Когда папка возвращался из своих "денежных северов", как иронично говорила мама, я кидался к нему на шею. Он меня крепко обхватывал ручищами. Я прижимался щекой к черному колючему подбородку, терся, невольно морщась от густых запахов, и первым делом спрашивал у папки, есть ли у него для меня подарок. В те годы деньгами он семью редко баловал, но вот игрушки и безделушки всегда привозил, бывало, целый рюкзак или даже два. Мы, дети, восторгались. А мама, получив от него подарок и узнав, что денег он опять не привез или крайне мало, крутила возле папкиного виска пальцем.
– Да что деньги? Как навоз: сегодня нет, завтра воз. Без них, мать, жить куда лучше.
Папка, конечно, понимал всю нелепость своих слов и притворялся, будто не замечает маминого недовольства и раздражения. Улыбался и норовил обнять ее. Но она решительно отстранялась.

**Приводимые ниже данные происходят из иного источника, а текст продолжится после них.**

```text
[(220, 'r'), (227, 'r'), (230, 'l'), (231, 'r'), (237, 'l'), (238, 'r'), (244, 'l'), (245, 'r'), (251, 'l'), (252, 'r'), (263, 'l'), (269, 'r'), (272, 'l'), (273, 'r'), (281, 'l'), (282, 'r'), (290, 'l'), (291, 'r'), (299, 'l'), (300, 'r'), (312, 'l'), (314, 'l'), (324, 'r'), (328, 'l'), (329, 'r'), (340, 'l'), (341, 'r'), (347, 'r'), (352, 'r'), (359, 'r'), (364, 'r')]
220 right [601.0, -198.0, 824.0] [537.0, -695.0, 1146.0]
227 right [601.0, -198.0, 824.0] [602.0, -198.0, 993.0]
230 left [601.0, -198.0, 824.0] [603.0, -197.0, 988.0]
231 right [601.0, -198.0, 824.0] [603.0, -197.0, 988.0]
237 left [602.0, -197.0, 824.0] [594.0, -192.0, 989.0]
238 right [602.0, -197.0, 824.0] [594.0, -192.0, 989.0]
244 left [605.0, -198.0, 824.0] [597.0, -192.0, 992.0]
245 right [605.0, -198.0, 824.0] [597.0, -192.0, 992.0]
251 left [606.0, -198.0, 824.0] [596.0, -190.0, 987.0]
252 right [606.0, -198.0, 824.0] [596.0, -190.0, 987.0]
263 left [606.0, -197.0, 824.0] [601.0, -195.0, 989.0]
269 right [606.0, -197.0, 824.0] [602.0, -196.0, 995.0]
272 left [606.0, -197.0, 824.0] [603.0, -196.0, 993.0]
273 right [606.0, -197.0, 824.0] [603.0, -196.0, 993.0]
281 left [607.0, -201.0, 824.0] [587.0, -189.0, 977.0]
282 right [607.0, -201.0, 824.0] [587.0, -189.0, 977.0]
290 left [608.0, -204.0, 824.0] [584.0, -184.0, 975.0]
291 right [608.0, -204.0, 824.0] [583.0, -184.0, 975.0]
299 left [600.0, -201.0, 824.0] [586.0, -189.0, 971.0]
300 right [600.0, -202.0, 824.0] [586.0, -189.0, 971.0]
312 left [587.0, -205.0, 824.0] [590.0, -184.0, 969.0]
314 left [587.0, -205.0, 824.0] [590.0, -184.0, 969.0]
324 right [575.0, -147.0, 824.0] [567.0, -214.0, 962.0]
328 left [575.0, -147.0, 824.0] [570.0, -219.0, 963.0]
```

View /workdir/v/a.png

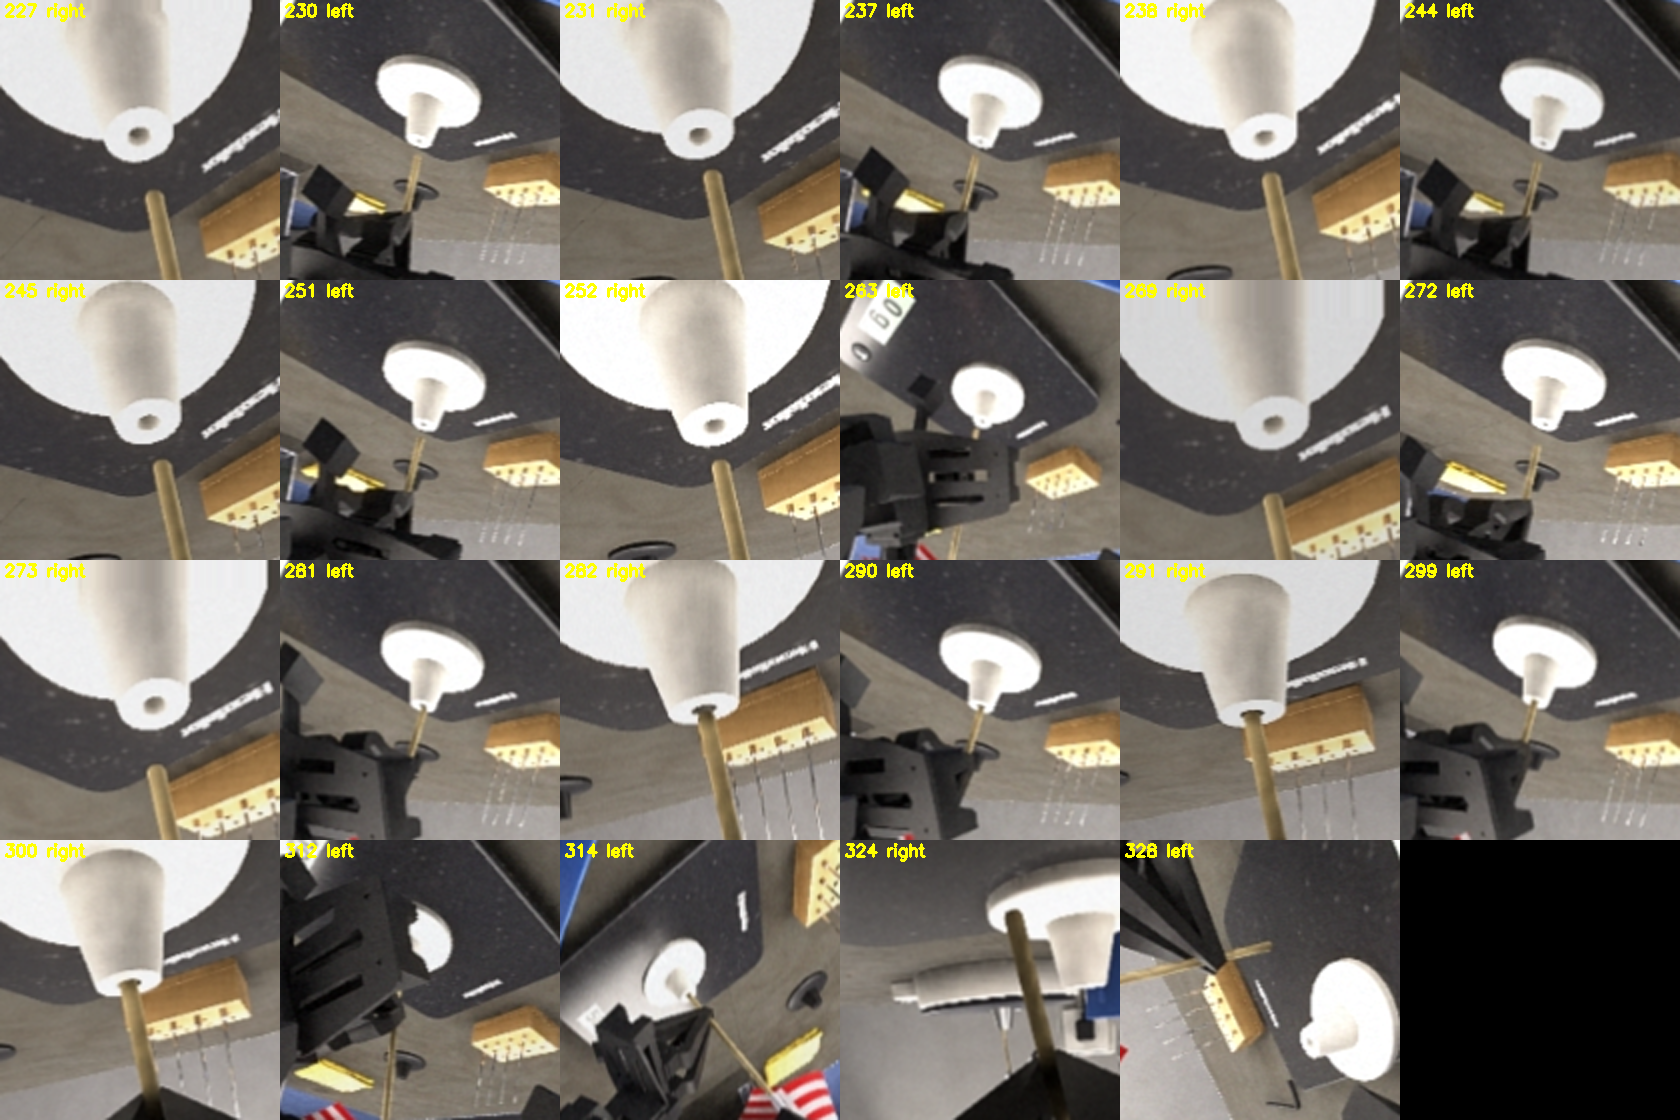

– Да, лучше, товарищ Одиссей Иванович! И как я раньше не догадалась? – говорила мама с таким выражением на лице, словно услышала от папки что-то такое весьма и весьма умное. Устало вздыхала: – Ох, и навязался ты на мою шею, ирод.
Я дергал папку за рукав прожженного, сыроватого пиджака, наступал носками на его сапоги и просил пошевелить ушами. Он, уже через силу улыбаясь и слегка косясь на ворчавшую маму, которая с каким-то неестественным усердием хлопотала по хозяйству, шевелил загорелыми, коричневатыми ушами. Я, брат и младшие сестры потом вертелись возле зеркала и силились пошевелить своими.